La escritura es el arte de la elipsis. Paso pues sobre el encuentro de nuestras deambulantes con cuatro monjes mercedarios—fondo negro, manto blanco—que en Madrid quisieron disuadirlas, discurriendo, con ademanes ovalados, como si acariciaran invisibles palomas que en una cinta, para rematar cada argumento, trajeran el latín pertinente, sobre la mutación a que aspiraban, para concluir, aunque intransigentes carismáticos, que era “violencia contra la res extensa, dádiva entre todas del Santísimo, de cuya sabia providencia están pendientes todas las criaturas—y señalaron, sobre el marco de la ventana (a lo lejos un convento, un beato consolando paralíticos) un libro con una manzana encima—... ergo pecado”.
Consigno sin embargo, y con qué cuidado, el diálogo que la Señora sostuvo en Guadalupe con el padre Illescas, teólogo esclarecido y prior de los Jerónimos.

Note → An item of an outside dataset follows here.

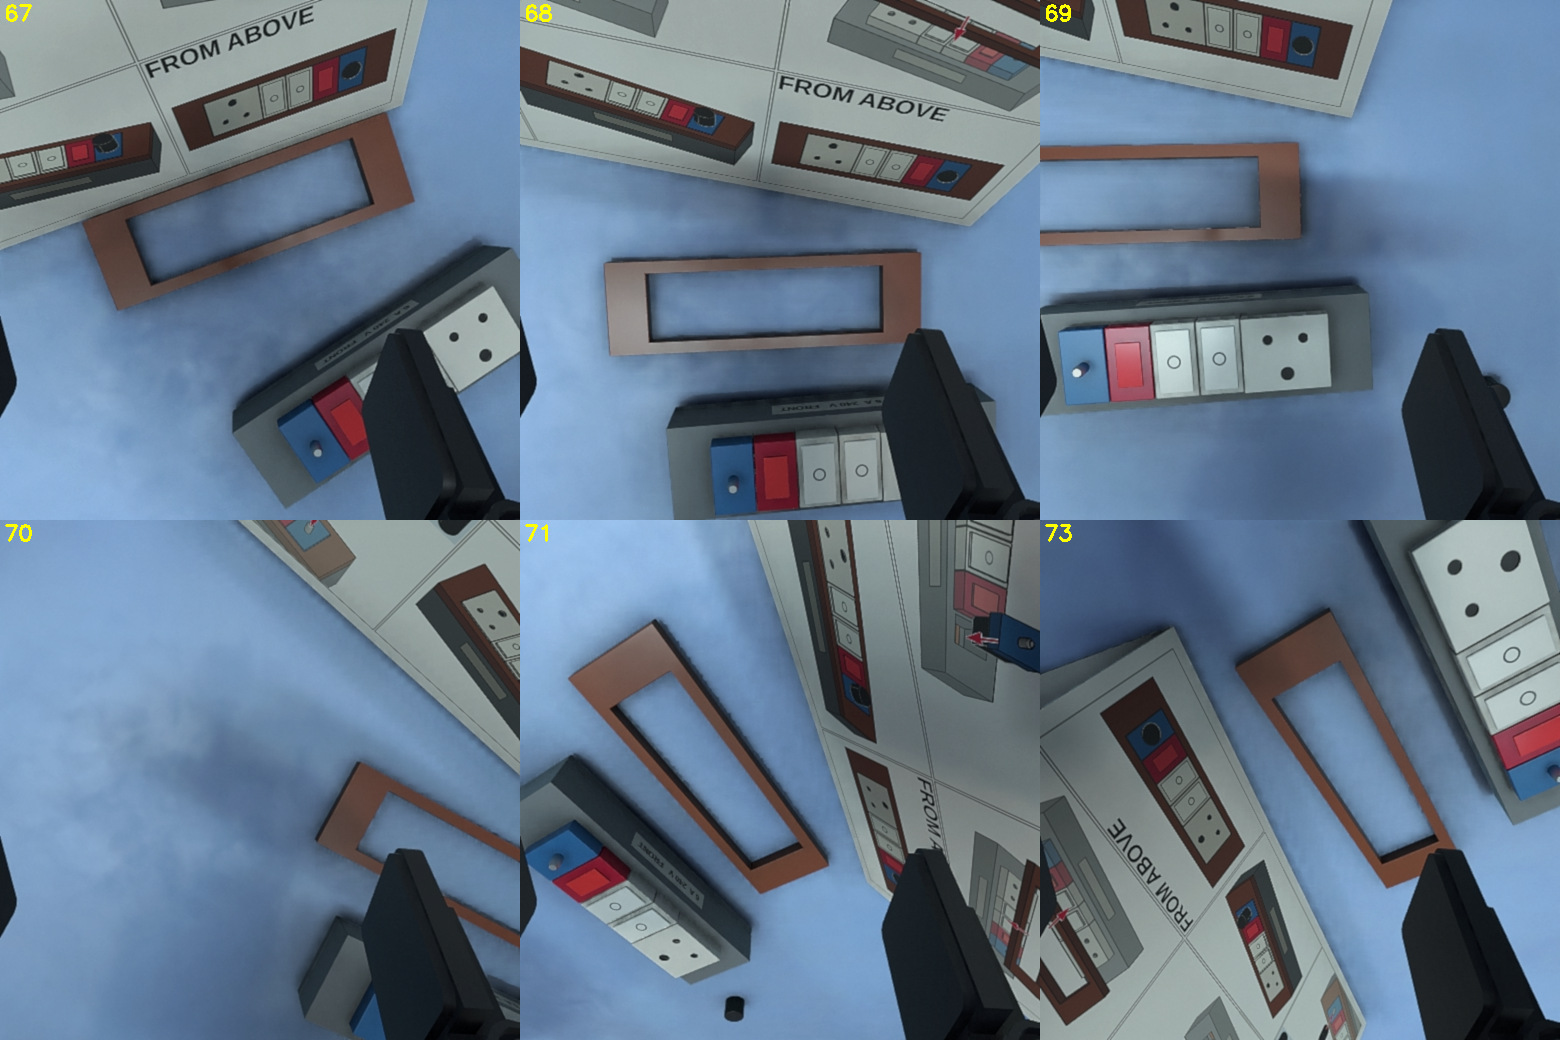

Franqueados los sargazos, llegaban por entonces al convento serrano, desde los lejanos islarios, a de aprender a fablar, recibir el bautizo y morir de frío, indios mansos, desnudos y pintados, orondos con sus cascabeles y cuentecillas de vidrio; traían los suavemente risueños papagayos convertidos que recitaban una salve, árboles y frutas de muy maravilloso sabor, avecillas de ojos de cristal rojo, yerbas aromáticas y, cómo no, entre tanto presente pinturero, de arenas doradas las pepitas gordas que la fe churrigueresca, cornucopia de emblemas florales, convertiría en nudos y flechas, orlas y volutas, lámparas mudéjares que oscilan, capiteles de frutas sefardíes, retablos virreinales y espesas coronas góticas suspendidas sobre remolinantes angelotes tridentinos.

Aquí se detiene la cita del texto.